Interestingly I too have had huge issues with this. I do however like it when you are able to reverse it and use mortars for yourself. Ive had a couple of large attacks that have been seen running away because my mortars are firing fiery death upon them.
I am intrigued however as to what constitutes to good aim on a mortar. I presume high shooting skill would help here but does it really have an affect or is it always random?
Shooting skill doesn't affect mortar accuracy as of now.
I am aware of the sniper-vs-siege semi-exploit. Thinking about ways to counter that - I may just have the siegers go into assault mode once about 25% of them have died.
Quote from: Tynan on July 06, 2014, 10:18:03 AM
Shooting skill doesn't affect mortar accuracy as of now.
I am aware of the sniper-vs-siege semi-exploit. Thinking about ways to counter that - I may just have the siegers go into assault mode once about 25% of them have died.
You could always set the percentage of mortars built to a number based on how many raiders spawn, then out of that number hold what is required to man the mortars back whilst the rest act as they would normally and after a short period start an assualt.
Because of how devastating the mortars are however im not sure whether limiting the number of them would be worth thinking. I just had a raid of around 7 mortars which completely decimated my base. I can understand that later on in the game that would be fine but I had a small colony of around 7 people and so as you can imagine 7 mortars with a team of around 20 raiders made it a little difficult to stay alive longer than a couple of minutes.
Can you post the savegame of that? Because 20 raiders and 7 mortars doesn't sound right to me. What storyteller is this?
I think it the sniper exploit would be 50% solved if the mortars attacked the colony as a whole rather than just the nearest colonist. For me, most of the benefit is in stopping the damage to my structures rather than actually gaining the ability to destroy the siege with a sniper (they all seem to run out of food eventually anyway). It's a secondary decision whether to try to kill a few of the enemy to give the whole group a morale hit or to try taking out their mortars. On the other hand, I don't think I could even afford to send a colonist out to snipe if I needed my colonists to constantly fight fires.
Overall, I wish sieges were more about punching holes in the colony's defenses so that the enemy could attack. I've found they're usually very well-powered anyway, so a real offense against them often isn't an option, although I wouldn't want to get rid of the variety provided by having to play at guerilla warfare. They're definitely something the game needed.

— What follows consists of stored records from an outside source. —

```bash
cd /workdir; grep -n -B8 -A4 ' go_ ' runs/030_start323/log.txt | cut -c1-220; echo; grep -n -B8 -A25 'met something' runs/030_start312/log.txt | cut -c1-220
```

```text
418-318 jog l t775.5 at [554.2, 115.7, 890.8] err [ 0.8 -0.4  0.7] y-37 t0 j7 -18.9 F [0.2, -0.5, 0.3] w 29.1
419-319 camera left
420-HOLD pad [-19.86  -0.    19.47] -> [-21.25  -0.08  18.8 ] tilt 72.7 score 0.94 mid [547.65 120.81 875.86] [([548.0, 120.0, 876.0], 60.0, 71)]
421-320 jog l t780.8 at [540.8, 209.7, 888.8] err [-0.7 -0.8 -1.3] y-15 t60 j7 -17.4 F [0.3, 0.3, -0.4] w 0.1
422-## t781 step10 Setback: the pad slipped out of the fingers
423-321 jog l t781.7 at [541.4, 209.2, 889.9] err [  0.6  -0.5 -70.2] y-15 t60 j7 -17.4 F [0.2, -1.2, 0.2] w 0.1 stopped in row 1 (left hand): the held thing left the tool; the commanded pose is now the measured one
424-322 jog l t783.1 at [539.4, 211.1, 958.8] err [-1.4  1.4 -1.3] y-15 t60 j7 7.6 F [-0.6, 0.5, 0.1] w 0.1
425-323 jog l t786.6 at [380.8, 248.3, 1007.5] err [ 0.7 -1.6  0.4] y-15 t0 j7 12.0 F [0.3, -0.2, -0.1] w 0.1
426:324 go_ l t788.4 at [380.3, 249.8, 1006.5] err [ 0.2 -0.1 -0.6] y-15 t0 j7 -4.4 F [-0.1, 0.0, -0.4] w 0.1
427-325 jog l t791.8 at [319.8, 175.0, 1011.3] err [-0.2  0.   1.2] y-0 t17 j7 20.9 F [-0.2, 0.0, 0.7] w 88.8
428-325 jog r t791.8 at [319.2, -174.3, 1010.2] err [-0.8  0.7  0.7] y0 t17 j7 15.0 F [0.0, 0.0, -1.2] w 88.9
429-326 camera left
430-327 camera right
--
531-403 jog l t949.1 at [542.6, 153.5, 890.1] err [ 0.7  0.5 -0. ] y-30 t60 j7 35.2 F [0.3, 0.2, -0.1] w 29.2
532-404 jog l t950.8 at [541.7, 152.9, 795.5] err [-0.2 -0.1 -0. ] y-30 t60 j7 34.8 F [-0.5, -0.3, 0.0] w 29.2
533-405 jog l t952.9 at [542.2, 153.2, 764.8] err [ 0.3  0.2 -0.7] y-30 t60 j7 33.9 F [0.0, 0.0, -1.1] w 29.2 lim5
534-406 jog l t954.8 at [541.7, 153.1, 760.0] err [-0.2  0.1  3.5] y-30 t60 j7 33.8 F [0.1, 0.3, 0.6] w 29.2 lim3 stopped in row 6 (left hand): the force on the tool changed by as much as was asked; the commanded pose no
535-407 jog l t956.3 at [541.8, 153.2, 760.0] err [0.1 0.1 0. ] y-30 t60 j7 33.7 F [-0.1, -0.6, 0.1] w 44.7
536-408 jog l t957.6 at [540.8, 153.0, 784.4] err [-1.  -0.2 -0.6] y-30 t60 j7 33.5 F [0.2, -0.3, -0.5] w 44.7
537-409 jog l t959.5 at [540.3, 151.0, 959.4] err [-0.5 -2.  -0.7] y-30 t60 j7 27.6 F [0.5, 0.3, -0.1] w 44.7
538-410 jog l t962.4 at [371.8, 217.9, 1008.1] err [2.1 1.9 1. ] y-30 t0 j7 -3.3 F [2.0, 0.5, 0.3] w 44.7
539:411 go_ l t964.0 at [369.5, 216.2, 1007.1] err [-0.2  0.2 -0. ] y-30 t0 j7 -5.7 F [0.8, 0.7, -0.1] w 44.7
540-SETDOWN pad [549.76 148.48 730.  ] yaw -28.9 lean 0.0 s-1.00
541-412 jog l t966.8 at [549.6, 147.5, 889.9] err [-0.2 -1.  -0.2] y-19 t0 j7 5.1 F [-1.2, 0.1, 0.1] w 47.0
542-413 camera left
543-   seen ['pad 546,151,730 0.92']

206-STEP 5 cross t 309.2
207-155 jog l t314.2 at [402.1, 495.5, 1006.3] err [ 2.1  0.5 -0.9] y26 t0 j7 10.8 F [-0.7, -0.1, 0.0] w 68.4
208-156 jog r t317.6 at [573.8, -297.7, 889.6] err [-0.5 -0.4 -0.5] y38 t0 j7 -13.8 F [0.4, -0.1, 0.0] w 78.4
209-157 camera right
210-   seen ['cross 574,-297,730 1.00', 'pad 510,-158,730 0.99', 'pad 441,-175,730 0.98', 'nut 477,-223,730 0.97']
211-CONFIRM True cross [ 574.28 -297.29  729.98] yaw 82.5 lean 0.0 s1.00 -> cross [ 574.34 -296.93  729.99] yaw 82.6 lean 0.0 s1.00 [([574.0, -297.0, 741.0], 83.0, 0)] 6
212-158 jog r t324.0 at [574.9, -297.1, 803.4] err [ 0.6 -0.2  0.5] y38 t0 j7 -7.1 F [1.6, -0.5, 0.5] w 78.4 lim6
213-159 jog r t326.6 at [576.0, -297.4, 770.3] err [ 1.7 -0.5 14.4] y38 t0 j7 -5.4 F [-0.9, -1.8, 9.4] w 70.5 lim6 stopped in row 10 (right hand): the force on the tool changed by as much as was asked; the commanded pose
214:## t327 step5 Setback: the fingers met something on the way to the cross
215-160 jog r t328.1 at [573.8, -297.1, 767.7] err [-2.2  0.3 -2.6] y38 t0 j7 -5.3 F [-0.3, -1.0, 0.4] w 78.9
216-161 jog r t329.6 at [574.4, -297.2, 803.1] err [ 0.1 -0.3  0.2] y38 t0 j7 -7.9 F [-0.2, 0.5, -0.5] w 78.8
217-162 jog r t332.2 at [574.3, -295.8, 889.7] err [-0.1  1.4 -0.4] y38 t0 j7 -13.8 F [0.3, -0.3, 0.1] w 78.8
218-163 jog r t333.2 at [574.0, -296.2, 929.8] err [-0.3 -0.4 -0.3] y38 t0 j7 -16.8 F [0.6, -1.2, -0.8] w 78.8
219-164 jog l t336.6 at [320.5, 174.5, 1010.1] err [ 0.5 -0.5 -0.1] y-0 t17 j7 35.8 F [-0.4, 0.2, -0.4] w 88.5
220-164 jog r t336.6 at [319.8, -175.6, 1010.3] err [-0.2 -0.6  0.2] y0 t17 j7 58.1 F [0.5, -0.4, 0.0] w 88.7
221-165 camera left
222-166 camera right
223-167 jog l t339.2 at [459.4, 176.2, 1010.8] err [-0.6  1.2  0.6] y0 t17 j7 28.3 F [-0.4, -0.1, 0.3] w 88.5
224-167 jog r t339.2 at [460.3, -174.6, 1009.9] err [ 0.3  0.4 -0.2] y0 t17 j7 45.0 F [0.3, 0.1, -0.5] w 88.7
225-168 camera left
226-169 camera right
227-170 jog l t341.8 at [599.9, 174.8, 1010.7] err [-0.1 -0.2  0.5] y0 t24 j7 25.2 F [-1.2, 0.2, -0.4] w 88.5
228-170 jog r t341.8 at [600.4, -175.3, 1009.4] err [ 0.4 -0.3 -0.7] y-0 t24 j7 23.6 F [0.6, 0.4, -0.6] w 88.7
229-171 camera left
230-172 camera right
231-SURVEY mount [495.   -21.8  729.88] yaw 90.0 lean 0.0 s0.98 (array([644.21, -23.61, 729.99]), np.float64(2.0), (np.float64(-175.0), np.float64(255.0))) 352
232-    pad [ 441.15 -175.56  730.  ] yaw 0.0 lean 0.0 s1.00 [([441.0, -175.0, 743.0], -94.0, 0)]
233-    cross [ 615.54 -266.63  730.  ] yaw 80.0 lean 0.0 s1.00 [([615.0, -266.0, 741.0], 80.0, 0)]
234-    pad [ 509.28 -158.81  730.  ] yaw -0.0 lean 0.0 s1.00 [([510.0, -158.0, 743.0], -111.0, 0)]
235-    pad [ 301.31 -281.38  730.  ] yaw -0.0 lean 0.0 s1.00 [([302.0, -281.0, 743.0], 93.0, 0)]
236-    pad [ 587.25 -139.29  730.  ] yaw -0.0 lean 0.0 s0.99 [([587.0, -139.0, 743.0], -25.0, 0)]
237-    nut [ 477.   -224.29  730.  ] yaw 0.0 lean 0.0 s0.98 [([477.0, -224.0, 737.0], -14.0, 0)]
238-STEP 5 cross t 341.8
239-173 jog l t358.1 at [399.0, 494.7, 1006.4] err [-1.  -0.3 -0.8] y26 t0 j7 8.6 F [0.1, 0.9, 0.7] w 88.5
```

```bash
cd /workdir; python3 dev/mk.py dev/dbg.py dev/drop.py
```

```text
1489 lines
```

The first siege I've had was 6 mortars (5 incendiary, 1 explosive) along with 15 pirates. This was on Chill Callie around day 90, with 6 colonists. I sent in a couple snipers to knock out the mortars, but base suffered some minor damage (solar panels and farms burned up). I'd say it's not that much of an exploit because the pirates usually advance to shoot you. However they went insane quickly, probably halving their numbers by the second day. I didn't even have to kill them, so many became dazed that they eventually starved.
Quote from: Tynan on July 06, 2014, 10:18:03 AM
Shooting skill doesn't affect mortar accuracy as of now.
I am aware of the sniper-vs-siege semi-exploit. Thinking about ways to counter that - I may just have the siegers go into assault mode once about 25% of them have died.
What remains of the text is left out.